Edit: and it was disingenuous of you to turn me saying I don’t care about the racing as competition to saying that I don’t care if professional sports (among dozens of other institutions) exploits youthful naivete. Your ranting reminds me a bit of that scene at the end of american psycho where Bateman freaks out about third world poverty at an expensive restaurant after having murdered a dozen people. Anyone can talk the talk.[/quote]
It is possible that I’ve misconstrued the meaning of your words. If so, I really do apologize. But what we pay for to entertain ourselves, along with other aspects of our modern life, is a subject I’m fairly passionate about. Overwhelmingly so in relation to other Tarckers, so it’s too easy to let my voice get carried away, it seems.
Again, sorry if I’ve taken you out of context.
unsubscribe
Dunbar doesn’t really factor into this as much you think it does. There are plenty of things that we can care about that fall beyond the people we know and hold close. We have different priorities, care about different things to different degrees, and are susceptible to different appeals. Perhaps these analogies work for you, but I can see why they don’t for many others.
It applies in that as a species, we’ve replaced the social favor that comes from grooming with the use of language. Through the things we speak about and relate to each other, we create our interests, passions, and those things that become priorities over others. Which in turn affects how susceptible we are to different appeals. We are still a very tribalistic bunch.

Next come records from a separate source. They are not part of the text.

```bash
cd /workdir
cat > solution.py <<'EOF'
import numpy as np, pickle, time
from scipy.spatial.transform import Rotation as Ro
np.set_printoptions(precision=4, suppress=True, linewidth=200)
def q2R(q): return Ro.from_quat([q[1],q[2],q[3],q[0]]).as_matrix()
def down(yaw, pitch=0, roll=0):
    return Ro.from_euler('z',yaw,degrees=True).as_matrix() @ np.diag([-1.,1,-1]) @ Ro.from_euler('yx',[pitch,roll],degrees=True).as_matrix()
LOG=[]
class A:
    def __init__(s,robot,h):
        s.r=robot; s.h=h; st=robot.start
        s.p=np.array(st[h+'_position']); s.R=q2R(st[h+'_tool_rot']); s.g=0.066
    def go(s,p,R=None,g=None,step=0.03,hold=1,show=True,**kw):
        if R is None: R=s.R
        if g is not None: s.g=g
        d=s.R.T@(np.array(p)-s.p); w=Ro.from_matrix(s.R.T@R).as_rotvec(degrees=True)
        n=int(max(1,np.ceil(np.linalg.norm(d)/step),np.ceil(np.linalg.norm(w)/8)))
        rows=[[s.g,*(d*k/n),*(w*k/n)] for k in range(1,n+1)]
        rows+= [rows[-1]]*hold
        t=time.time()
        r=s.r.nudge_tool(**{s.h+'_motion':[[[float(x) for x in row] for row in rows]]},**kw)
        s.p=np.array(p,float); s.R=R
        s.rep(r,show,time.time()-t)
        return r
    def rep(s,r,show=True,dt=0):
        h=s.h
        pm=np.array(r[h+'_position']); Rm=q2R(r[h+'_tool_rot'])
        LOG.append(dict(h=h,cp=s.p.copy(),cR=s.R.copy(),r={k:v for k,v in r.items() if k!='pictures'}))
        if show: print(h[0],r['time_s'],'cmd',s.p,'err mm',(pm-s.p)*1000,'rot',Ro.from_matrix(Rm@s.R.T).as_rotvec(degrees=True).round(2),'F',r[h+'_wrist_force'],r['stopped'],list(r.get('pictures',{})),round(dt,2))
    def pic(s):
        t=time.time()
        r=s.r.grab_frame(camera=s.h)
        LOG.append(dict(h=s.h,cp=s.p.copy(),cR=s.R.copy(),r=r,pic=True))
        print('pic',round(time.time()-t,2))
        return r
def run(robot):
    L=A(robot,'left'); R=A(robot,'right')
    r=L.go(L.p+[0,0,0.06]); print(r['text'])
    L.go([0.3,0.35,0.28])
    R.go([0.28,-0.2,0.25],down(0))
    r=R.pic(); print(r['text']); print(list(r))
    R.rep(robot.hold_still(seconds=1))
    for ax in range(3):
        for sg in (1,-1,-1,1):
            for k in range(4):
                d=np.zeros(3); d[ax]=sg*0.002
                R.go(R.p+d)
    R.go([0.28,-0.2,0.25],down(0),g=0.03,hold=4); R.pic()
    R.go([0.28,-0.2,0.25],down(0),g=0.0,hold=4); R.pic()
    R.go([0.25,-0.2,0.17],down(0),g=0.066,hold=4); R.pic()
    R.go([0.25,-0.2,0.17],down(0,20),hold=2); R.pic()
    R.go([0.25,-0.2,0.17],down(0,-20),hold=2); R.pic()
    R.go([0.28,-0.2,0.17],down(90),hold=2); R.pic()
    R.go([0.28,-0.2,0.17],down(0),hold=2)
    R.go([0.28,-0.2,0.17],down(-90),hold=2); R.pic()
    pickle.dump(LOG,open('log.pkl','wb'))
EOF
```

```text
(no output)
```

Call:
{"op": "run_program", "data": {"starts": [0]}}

If any of us had spent our life, possibly wasted, in pursuit of an impossible dream like raising ourselves out of poverty to be a star on the world stage, and gone through what many do, almost always foolishly to get there, we may have a different sense of importance regarding this issue. Especially if we came from a backgound that offered very little other opportunity. And affect our ability to suspend disbelief in the face of a sham.
Mine has come through probably reading way too much about the history of this sport and many others.
tldr
fuck me, you’re an anteater?
as someone who played football and also raced bikes
the nfl analogy is terrible. please stop using it.
Anyone have a gif of the lead group skidding under the truck?